Руки схватили полотно, что лежало на кресле, а ноги побежали прочь, оставив Леро одну, застывшую, не понимающую, что только что произошло
***
Своё искусство, как науку, он не изучал, не знает многих терминов. И сейчас, роясь в терминологии, не мог подобрать нужного слова, чтобы описать увиденное. Искусство это огромный труд, бичевание мозга, когда творишь до тех пор, пока разум не сплавился, иссякнув на нет. Потом спишь, просыпаешься и снова творишь.
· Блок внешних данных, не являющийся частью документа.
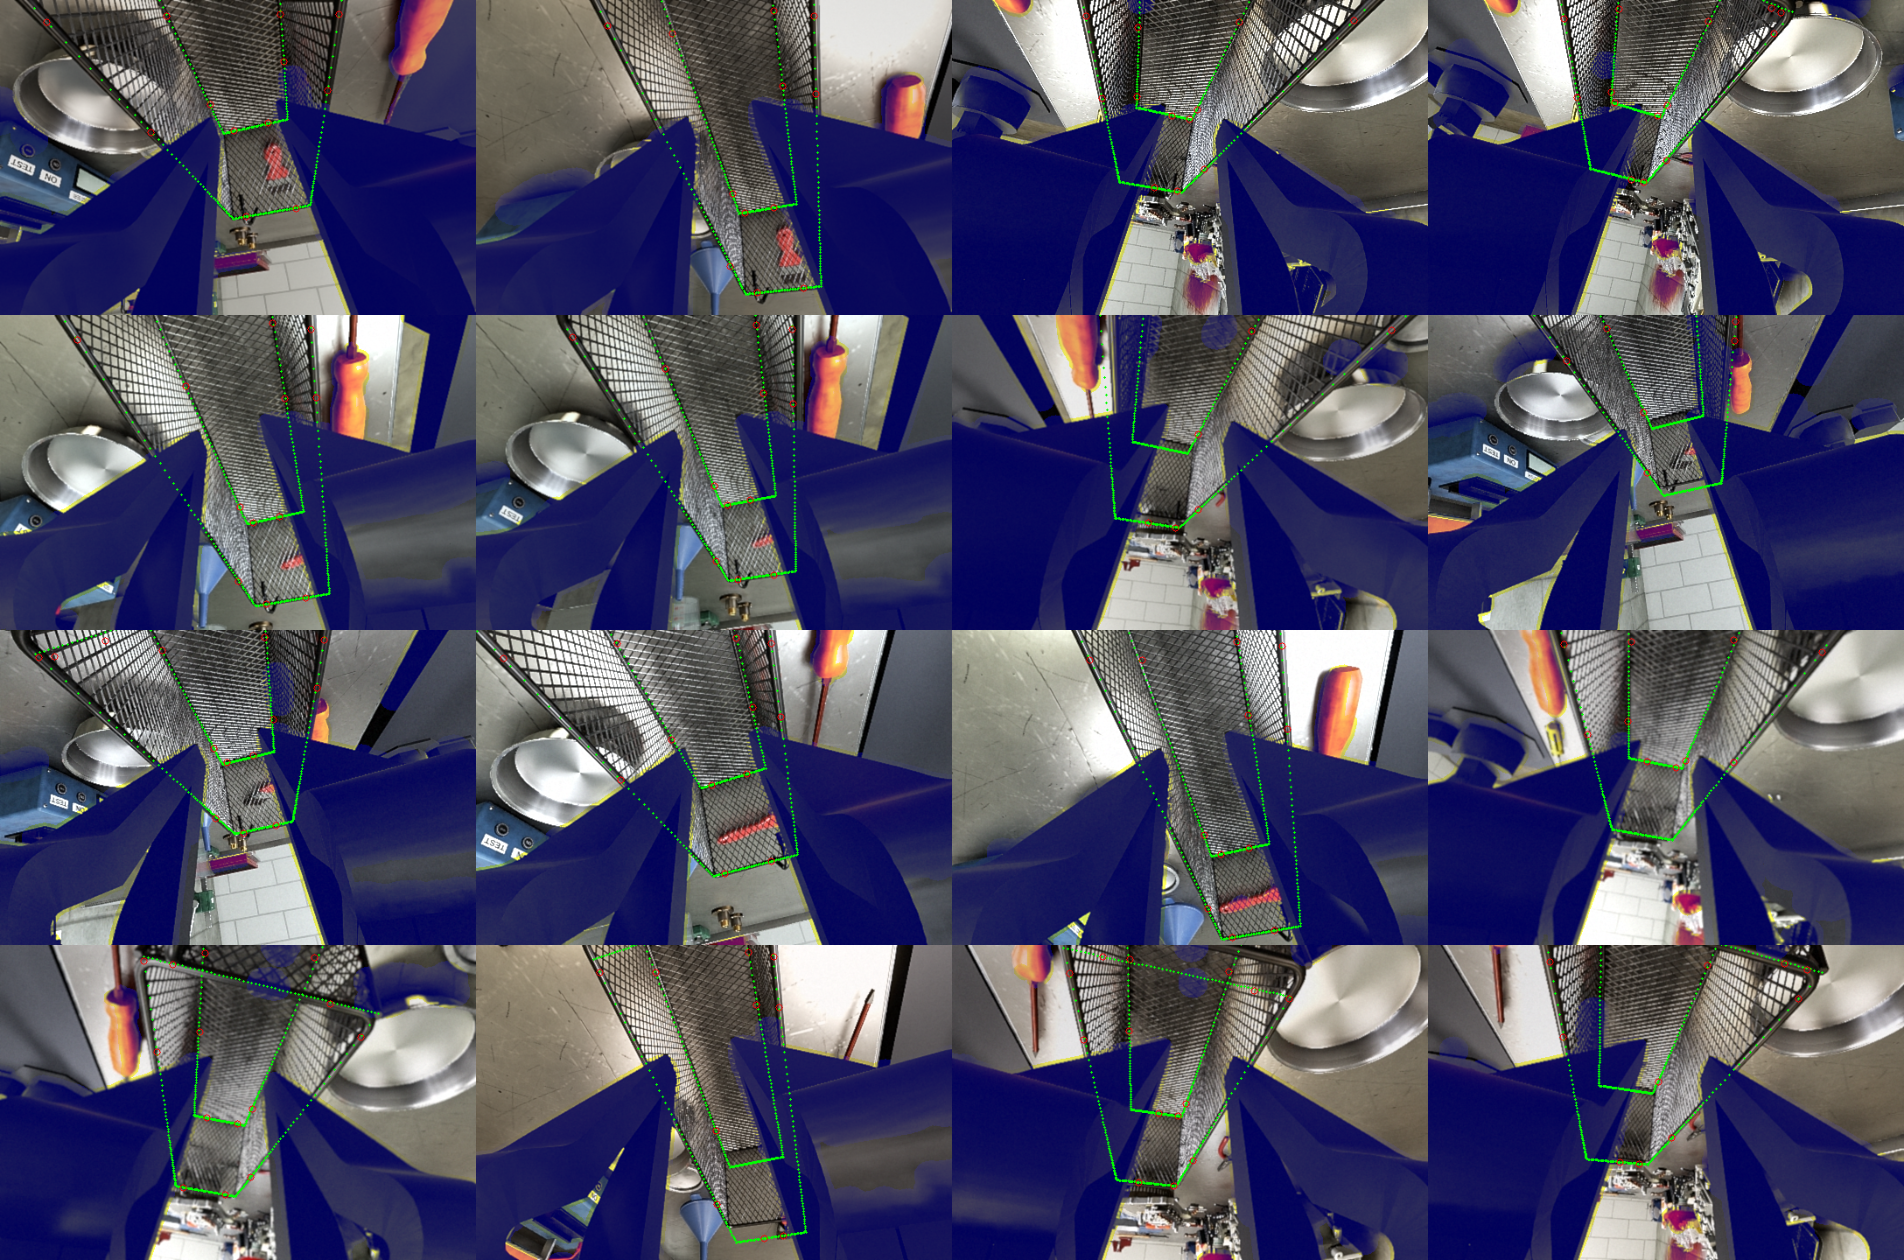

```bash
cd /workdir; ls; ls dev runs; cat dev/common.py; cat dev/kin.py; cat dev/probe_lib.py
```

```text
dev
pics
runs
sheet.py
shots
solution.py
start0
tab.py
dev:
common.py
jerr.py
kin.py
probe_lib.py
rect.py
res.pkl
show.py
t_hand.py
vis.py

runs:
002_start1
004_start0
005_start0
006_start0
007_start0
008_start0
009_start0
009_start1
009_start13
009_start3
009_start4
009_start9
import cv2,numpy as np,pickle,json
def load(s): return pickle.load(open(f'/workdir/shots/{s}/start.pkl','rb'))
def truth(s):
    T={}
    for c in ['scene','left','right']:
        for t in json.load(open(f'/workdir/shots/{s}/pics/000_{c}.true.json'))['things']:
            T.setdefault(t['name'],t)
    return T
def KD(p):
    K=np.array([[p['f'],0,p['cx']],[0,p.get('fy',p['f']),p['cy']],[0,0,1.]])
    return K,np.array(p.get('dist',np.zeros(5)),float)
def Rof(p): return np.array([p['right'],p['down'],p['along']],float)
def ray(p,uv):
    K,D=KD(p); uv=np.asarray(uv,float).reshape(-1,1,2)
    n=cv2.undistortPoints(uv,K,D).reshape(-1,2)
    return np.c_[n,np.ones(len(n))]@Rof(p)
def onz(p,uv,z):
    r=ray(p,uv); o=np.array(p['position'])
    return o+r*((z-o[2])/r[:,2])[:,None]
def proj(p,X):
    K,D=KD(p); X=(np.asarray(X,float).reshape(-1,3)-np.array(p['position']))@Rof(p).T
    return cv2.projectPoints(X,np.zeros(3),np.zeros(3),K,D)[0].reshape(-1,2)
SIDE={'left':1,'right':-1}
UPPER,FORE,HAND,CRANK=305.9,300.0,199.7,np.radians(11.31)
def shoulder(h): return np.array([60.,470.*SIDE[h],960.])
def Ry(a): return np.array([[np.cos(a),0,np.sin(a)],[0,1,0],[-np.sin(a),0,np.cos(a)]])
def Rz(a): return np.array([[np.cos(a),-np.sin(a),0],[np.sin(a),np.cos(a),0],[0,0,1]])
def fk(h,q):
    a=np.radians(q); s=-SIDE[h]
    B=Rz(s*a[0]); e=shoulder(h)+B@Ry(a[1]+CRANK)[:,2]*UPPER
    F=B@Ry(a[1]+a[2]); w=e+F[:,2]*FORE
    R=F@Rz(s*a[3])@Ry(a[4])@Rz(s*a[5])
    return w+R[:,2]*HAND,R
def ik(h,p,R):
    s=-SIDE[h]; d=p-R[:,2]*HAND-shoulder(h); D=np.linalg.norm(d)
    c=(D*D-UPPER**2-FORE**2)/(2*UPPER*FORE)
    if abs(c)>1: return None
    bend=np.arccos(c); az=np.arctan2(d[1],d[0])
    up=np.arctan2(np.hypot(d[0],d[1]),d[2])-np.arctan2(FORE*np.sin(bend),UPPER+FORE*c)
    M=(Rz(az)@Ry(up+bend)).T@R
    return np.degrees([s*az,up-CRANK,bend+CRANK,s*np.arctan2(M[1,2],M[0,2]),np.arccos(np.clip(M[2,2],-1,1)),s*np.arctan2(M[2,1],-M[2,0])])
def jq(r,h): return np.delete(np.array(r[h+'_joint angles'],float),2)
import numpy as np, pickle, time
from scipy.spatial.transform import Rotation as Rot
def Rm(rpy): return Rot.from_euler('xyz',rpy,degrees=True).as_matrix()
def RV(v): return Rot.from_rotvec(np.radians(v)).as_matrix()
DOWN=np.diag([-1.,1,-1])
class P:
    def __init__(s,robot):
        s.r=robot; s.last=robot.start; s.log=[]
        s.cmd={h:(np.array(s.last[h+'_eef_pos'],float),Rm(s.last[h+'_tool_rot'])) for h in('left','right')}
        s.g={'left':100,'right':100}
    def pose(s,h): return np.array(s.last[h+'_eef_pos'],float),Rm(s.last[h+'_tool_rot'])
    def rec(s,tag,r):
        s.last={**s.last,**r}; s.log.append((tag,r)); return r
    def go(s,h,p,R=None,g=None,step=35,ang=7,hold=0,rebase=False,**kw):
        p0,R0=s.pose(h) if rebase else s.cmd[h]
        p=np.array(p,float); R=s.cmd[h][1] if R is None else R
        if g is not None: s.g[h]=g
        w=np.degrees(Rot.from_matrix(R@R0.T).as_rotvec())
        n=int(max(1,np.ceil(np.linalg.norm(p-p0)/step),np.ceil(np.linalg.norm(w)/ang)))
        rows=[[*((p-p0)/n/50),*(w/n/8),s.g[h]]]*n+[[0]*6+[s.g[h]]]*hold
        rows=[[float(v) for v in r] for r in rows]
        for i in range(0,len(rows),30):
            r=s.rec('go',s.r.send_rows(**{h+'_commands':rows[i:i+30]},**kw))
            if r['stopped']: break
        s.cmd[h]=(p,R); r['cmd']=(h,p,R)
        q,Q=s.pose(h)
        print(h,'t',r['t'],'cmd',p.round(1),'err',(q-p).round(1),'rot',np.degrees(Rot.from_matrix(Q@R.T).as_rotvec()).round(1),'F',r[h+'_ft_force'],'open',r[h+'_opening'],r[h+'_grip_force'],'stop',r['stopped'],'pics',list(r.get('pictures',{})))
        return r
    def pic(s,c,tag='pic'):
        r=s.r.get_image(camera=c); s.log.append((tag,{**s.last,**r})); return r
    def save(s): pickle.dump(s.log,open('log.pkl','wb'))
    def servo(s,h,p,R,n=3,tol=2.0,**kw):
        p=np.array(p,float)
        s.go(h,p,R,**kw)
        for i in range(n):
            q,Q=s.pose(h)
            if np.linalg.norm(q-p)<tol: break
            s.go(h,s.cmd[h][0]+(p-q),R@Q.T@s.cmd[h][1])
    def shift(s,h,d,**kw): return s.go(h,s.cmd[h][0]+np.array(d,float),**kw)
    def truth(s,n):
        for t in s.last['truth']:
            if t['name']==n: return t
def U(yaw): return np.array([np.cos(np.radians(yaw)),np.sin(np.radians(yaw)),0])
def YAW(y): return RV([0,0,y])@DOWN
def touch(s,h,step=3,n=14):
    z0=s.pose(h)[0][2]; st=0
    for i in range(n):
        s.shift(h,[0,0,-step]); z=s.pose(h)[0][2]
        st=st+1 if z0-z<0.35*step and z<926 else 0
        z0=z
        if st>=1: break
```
Вот и весь режим, и не было в нём шанса на науку.
И новые лица не надо встречать, и изучать новые жесты, учить незнакомый язык, стараться быть для всех примером это всё было отброшено. «Добраться до вулкана без пиара?», спрашивал себя и отвечал, «Почему бы и нет. Зачем он нужен, если ты один в своём искусстве и соревноваться с тобой никто не осмелится?!». Цель для кого-то и сложна, но слишком много в ней прелестей. Творишь, и никто тебя не знает, никто не запоминает твоё лицо! Не жизнь, а сказка!».
За фантазией скрывается другая сторона жизни, в ней ждут другие измерения, иные показатели.
Много там всего, понимаешь?
Понимаю
Первое чудо света на что-то вдохновило, деревья выглядели особенно.
Диаметром голые стволы деревьев в семь человек на каждое, и ширина их неизменна до небес. Но, что ему до ширины, если одно удовольствие смотреть, как два великих дерева сплетали друг друга, желая обняться каждым миллиметром, хоть и не получалось у них друг до друга дотронуться. Одно и то же расстояние от неба до земли, между ними сантиметры, и они мешали полноценности их тяги друг к другу.
Листва украшала лишь макушки, словно что-то спрятала в себе. Что-то было в этих деревьях, немного близкое художнику, но в то же время, очень далёкое. Объяснить себе не мог, что сейчас испытывал. Не такой уж он и мастер объяснений.
Деревья пробуждали в нём забытые фрагменты жизни и забытых людей. Да, каждого из нас легко забыть и за всю жизнь ни разу не вспомнить. Раз способен не вспоминать годами, значит, способен забыть навсегда. Каждый день помнить человека опасно. Врачи сочтут это болезнью.